Under previous guidelines, money saved into an ISA could lose its tax-free status upon the owner’s death. However, in April 2015, this was re-evaluated. 

Now, you can benefit from your partner’s savings thanks to the inheritance ISA allowance.

Planning your financial future can be complicated. So, Newcastle Financial Adviser Tom Parkin answers customers' questions about inheritance ISA allowance below.

What is an inheritance ISA allowance?

If your spouse or civil partner passes away, you will be eligible to receive an inheritance ISA allowance. Otherwise known as an Additional Permitted Subscription (APS), your inheritance ISA allowance is in addition to the annual ISA allowance you already receive, and means you could benefit from paying less tax on your savings.
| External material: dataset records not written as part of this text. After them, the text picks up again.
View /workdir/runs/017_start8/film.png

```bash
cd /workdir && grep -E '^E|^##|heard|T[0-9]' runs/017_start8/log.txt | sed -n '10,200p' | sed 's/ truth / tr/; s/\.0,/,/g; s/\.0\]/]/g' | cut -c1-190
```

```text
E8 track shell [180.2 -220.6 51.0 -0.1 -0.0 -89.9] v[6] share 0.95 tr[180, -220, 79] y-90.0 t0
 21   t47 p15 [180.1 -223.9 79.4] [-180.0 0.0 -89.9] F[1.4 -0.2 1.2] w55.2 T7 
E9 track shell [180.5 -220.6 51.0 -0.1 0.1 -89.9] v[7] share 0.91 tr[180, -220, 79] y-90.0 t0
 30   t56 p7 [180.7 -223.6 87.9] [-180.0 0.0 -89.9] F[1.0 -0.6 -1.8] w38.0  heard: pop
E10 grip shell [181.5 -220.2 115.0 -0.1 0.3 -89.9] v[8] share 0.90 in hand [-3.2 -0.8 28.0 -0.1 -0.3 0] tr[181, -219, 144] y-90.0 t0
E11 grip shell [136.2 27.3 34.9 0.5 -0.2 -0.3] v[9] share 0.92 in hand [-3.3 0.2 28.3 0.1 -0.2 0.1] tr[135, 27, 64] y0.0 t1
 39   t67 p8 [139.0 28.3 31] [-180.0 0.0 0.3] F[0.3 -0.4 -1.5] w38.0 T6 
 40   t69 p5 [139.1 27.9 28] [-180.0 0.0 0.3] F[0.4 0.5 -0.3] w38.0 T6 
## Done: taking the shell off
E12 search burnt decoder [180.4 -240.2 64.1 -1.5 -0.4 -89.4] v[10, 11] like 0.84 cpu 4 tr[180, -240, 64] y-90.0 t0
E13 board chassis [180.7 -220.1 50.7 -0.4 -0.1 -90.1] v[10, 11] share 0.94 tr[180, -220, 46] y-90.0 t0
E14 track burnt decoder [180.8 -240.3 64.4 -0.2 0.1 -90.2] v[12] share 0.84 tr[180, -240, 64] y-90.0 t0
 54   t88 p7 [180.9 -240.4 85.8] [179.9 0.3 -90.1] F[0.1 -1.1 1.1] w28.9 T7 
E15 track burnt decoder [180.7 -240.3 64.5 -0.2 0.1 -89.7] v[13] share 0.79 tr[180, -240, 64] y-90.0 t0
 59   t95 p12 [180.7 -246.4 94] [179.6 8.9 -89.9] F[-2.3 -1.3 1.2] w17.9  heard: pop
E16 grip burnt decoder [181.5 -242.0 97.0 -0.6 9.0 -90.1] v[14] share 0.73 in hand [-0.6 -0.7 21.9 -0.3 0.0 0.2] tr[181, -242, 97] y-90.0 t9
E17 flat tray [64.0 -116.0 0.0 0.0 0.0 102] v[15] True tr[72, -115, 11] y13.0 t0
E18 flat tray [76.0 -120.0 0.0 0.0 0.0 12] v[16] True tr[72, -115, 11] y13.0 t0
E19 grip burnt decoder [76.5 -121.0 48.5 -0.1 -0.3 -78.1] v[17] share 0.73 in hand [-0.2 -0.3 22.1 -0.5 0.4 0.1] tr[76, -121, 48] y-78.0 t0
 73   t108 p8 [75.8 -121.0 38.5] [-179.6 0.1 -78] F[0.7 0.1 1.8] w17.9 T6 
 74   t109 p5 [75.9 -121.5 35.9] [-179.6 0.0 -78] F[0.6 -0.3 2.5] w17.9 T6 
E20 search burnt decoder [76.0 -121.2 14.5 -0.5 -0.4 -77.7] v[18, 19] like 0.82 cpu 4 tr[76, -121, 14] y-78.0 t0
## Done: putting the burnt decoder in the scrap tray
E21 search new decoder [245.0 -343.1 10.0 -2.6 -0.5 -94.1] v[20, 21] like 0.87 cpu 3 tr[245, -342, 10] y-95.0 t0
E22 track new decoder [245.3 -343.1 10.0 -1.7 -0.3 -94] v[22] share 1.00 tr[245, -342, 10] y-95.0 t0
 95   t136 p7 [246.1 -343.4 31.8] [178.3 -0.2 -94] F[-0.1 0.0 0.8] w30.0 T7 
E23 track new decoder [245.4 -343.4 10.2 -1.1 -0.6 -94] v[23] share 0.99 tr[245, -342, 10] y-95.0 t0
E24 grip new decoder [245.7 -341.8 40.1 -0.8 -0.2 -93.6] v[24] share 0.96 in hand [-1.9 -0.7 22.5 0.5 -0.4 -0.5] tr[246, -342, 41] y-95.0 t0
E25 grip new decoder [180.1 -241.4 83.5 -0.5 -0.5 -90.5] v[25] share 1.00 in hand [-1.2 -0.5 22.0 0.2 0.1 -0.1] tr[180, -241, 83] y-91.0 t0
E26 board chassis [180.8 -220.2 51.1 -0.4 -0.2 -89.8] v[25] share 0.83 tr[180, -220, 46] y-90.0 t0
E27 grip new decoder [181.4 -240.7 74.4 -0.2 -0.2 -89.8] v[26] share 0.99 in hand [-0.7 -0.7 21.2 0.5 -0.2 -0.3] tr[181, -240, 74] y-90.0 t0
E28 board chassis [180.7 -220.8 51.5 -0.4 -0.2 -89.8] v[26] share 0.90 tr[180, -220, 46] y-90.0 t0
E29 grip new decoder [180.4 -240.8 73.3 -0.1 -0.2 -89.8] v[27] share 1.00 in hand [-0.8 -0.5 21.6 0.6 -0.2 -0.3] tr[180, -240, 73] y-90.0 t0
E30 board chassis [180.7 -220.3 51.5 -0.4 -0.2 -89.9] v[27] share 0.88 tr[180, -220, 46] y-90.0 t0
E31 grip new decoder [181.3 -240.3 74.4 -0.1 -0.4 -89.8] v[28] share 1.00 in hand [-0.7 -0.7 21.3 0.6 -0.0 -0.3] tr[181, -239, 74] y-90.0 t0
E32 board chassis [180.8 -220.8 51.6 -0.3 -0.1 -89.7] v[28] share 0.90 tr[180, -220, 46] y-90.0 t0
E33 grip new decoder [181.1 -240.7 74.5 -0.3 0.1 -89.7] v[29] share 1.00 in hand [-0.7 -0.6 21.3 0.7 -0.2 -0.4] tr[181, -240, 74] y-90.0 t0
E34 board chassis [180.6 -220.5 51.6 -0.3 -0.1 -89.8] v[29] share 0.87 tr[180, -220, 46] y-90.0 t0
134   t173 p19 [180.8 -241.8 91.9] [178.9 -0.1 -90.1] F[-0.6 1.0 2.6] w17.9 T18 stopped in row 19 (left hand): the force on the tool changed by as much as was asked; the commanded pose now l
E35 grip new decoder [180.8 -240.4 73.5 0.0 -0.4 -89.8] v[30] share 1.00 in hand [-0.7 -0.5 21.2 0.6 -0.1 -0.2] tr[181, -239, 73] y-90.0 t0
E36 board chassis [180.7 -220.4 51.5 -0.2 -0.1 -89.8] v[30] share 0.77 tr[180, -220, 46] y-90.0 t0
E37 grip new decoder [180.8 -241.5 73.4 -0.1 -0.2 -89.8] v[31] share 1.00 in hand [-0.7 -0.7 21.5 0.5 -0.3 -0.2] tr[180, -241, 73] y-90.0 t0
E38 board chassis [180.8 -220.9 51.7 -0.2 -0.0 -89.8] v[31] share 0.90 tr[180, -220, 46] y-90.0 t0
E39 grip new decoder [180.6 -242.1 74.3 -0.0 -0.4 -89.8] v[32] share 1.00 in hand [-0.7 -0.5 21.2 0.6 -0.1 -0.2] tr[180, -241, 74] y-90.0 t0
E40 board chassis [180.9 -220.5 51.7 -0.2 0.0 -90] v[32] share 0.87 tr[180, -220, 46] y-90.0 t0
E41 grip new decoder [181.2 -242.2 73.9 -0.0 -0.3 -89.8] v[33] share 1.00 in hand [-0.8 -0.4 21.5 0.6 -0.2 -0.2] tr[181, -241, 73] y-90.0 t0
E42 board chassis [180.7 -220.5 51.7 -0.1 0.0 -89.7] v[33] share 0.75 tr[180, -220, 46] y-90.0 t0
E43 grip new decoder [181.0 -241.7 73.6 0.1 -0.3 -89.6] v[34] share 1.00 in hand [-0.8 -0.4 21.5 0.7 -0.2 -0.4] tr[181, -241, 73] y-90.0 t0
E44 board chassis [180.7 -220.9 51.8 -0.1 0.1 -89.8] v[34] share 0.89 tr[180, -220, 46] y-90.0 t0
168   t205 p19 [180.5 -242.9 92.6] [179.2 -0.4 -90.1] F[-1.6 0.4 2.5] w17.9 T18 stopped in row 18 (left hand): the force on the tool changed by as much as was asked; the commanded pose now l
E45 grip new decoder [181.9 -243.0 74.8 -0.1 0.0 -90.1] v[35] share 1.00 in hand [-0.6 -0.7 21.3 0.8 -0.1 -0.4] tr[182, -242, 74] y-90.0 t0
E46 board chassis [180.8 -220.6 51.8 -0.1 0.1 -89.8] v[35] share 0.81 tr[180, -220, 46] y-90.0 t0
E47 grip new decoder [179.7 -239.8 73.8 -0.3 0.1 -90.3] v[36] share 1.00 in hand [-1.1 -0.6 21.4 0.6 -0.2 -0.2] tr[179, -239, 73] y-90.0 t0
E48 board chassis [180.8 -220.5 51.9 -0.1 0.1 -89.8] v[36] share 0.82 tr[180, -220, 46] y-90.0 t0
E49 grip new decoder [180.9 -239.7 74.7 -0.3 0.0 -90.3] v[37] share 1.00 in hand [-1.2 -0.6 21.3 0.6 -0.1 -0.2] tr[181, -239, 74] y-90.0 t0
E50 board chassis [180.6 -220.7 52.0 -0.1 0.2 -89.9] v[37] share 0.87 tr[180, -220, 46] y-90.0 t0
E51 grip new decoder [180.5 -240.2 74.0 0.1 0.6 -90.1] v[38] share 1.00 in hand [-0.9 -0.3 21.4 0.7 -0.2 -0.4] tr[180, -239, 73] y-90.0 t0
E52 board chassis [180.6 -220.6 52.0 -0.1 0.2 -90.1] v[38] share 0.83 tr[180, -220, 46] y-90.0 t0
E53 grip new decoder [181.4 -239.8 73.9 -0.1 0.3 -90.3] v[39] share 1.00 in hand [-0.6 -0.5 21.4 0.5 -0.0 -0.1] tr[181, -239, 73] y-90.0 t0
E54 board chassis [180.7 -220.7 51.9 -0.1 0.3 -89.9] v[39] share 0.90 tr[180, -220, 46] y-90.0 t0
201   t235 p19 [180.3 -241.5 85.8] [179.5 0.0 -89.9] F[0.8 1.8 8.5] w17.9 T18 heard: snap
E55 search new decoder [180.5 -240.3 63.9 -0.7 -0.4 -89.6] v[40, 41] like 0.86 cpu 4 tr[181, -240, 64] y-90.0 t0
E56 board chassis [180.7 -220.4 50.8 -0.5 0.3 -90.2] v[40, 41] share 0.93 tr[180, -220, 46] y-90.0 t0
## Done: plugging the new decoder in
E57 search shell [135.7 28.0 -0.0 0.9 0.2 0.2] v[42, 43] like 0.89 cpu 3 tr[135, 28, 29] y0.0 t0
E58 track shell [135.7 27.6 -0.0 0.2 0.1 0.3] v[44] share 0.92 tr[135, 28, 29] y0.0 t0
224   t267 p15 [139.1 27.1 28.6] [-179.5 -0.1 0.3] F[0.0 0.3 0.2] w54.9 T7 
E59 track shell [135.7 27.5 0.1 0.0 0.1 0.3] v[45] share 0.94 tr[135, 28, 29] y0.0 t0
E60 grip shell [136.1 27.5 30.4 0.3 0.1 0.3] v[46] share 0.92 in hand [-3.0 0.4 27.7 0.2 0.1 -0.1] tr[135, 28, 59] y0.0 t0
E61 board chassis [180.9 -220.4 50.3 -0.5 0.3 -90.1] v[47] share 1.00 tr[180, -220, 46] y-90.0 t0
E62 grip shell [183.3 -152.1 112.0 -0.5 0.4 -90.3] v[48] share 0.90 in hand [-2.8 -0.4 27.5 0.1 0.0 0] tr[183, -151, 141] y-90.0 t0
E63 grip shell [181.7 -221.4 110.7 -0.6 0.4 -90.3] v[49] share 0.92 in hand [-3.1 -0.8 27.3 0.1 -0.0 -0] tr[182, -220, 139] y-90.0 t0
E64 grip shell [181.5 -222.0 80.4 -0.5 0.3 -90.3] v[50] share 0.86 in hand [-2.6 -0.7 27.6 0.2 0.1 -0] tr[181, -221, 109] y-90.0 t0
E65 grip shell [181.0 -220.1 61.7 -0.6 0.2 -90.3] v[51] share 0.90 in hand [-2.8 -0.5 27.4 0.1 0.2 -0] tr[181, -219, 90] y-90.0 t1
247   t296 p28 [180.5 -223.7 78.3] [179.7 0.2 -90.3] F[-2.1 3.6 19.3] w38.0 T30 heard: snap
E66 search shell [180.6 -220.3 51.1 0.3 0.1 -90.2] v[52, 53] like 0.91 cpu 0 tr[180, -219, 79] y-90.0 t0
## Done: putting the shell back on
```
However, this doesn’t mean you will directly inherit the money in your partner’s ISA(s). Instead, you will inherit the additional one off extra ISA allowance which will be equal to the value of the ISAs they held.

For example, if your partner has £10,000 saved into an ISA and they pass away, you will be entitled to save an extra £10,000 tax-free on top of your existing £20,000 ISA allowance 2024/2025.

Does the inheritance ISA allowance affect your ISA allowance?

No, your inheritance ISA allowance does not affect your ISA allowance. Instead, it is an extension of your existing allowance.

How is the inheritance ISA worked out?

Any ISAs your partner held, whether they were cash ISAs or stocks and shares ISAs, will count towards your inherited ISA allowance. The only exception is the junior ISA, wherein there is no inheritance ISA allowance and any money in the junior ISA will be paid to whoever inherits their estate.

When it comes to how much ISA inheritance you’re entitled to, this amount will depend on when the death occurred.

If you lost your partner on or before 5th April 2018, your inheritance ISA allowance will be the value of your partner’s ISA(s) on the date they passed away.

If your partner died on or after 6th April 2018, you can inherit an ISA allowance that is the value of your partner’s ISA at the date of death. However, you also have the option of letting your partner’s ISA(s) remain open and earning interest (a "continuing ISA"), and you can then inherit an ISA allowance that is the value of your partner’s ISA(s) at account closure.

What is a continuing ISA?

When an investor passes away, an ISA is reclassified as a ‘continuing ISA.’ Though no money can be paid into it at this point, it will continue to benefit from the tax advantages of an ISA. This means any interest earned will remain tax-free.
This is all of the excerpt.